Çalışma saatleri uzayabilen, ya da normal süreler içinde de olsa ayakta kalma süresi fazla olan kişiler, ayak sağlığı açısından risk taşırlar. Eğer siz de uzun çalışma saatlerinin yarattığı olumsuzluklarla karşı karşıyaysanız bu önerilere dikkat edin.
Günde ortalama 6 ile 8 saat sabit olarak ayakta durarak çalışmak bacakta ve ayakta şişmelere sebep olabilir.

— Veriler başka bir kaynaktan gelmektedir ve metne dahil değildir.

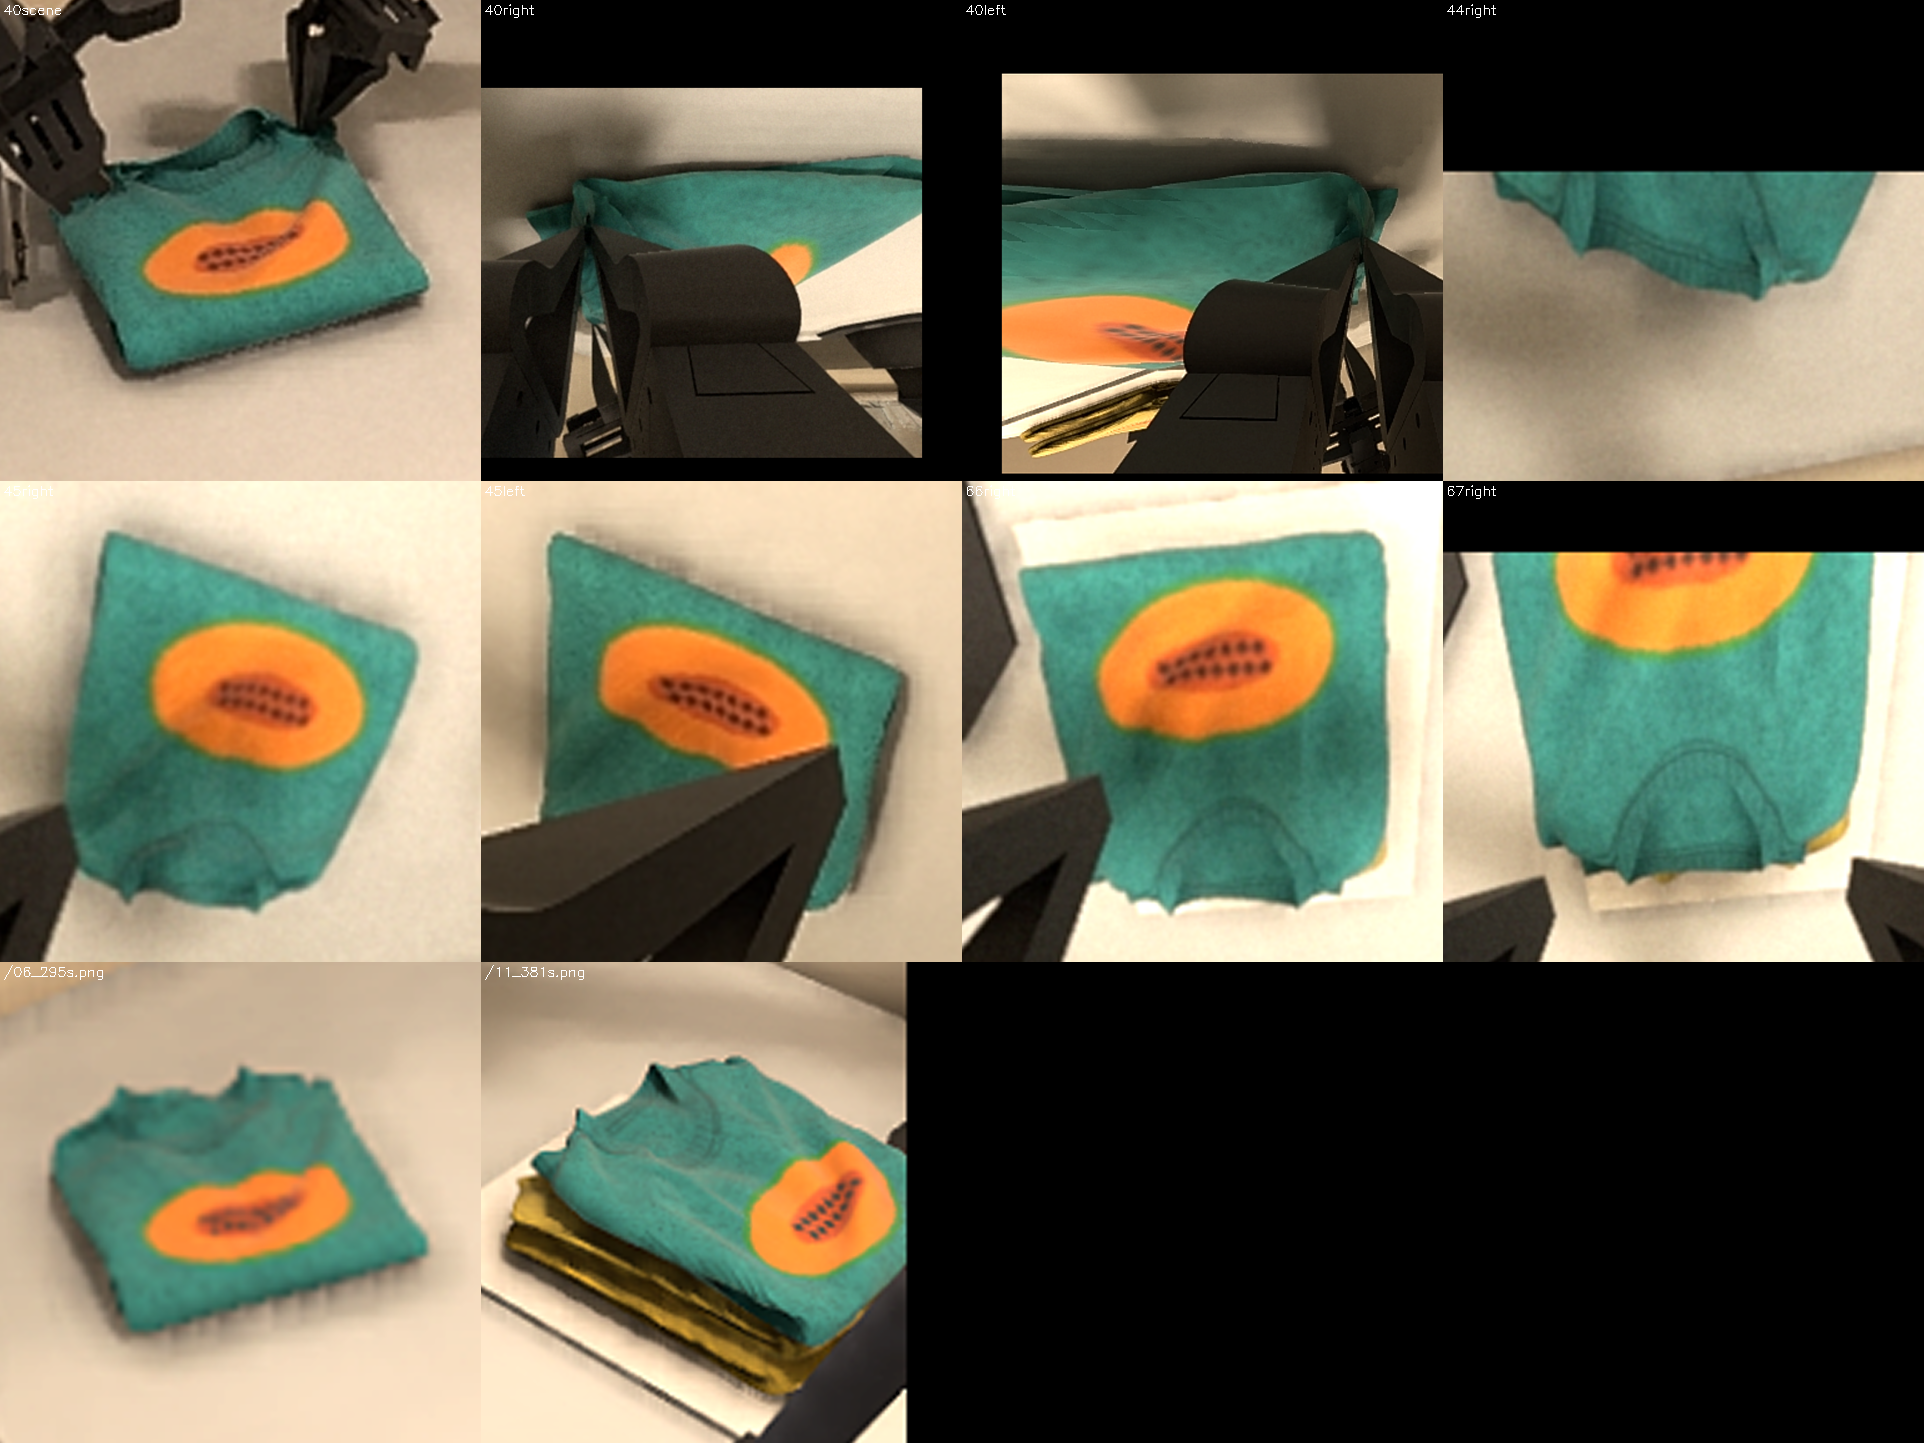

Günde ortalama 10 saat ve üzeri sabit olarak ayakta durarak çalışmak şişmelere ek olarak, karıncalanma hissine ve su toplamaya neden olabilir. İlerleyen safhalarda bu kişilerde varis problemi de görülebilir.
Ayrıca gün içinde sürekli olarak ayakta kalındığında ayaklarda topuk dikeni de oluşabilir.
Günde ortalama 12 saate yakın ayakta çalışan kişilerde görülen diğer bir sorun da maalesef ki nasır hastalığıdır.
Ayak sağlığımızı korumak için öneriler
Uzun süre ayakta çalışan kişilerin belli aralıklarla oturarak dinlenmeleri gerekir.
Çalışma süresi bakımından varis riski olan kişilerin varis çorabı kullanmaları bacaklarda dinlendirici etki sağlayabilir. Varis çorapları varisi tamamıyla tedavi etmese de bacakların yorulmasını ve yeni varis oluşumlarını engellemede yardımcı olur.
Kösele tabanlı ayakkabılar topuk dikenine yol açabildiğinden yumuşak tabanlı ayakkabılar tercih edilmelidir.
Sabahları ayak tabanını esnetecek egzersizler yapılabilir ve gün içinde bu egzersizler birkaç kez tekrarlanmalıdır. Ek olarak; ağrıyan bölgeyi her gün 1-2 dakika ovalayarak masaj yapmak da ağrıları dindirebilir.
İş bitiminde ayaklar ılık su ile yıkanmalı ve sonrasında havlu ile kurulanmalıdır.
Ayakları tuzlu ılık su içinde yarım saat tutmak da ayaklarda oluşan ödemi geçirebilir.
Ayrıca ayakların altına koyulacak bir yastıkla yükseklik sağlanarak kan dolaşımı hızlandırılabilir.
Topukta çatlamalar varsa gece yatmadan önce nemlendirici sürülerek çorap giyilmesi önerilir. Eğer topuk ve ayaktaki çatlaklar çok derinse enfeksiyon riski nedeniyle durum uzman bir hekim tarafından değerlendirilmelidir.
Diyabet, egzama, sedef ya da nasırı olan kişiler her ayak yıkamadan sonra ayaklarına nemlendirici sürmelidirler.
Ayakkabılar uzun süre ayakta kalıyorsa, ayakkabıda bakterilerin ürememesi için sonraki gün farklı ayakkabı tercih edilmelidir.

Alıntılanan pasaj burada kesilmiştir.